By default, Claude Code operates within your current working directory and its subdirectories. It can read files at absolute paths if you reference them, but the built-in safety rules prevent arbitrary file system access. For strict isolation, use Docker containers.
Does Anthropic see my code?
Your code is sent to Anthropic's API for processing but is not retained after the session and is not used for model training. Enterprise plans offer additional contractual data handling guarantees. See Anthropic's privacy policy.

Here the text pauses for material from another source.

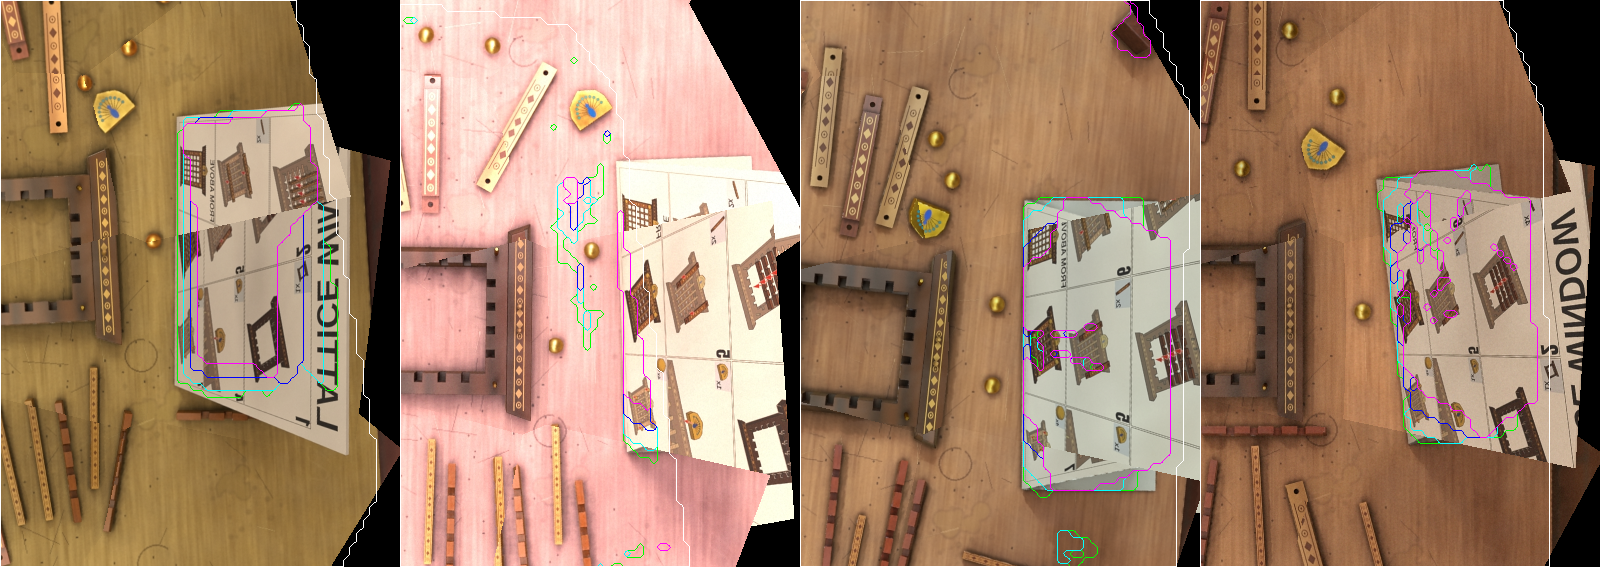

Can I disable specific tools entirely?
Yes. Add the tool name without any arguments to the deny list to block it completely: "Bash" blocks all bash commands, "Write" blocks all file creation. This is useful for review-only workflows where Claude should analyze but not modify code.
How do hooks interact with permissions?
Hooks run independently of the permission system. PreToolUse hooks can block tool calls regardless of allow list entries, giving you an additional layer of control. Use hooks for complex validation logic that can't be expressed as simple glob patterns.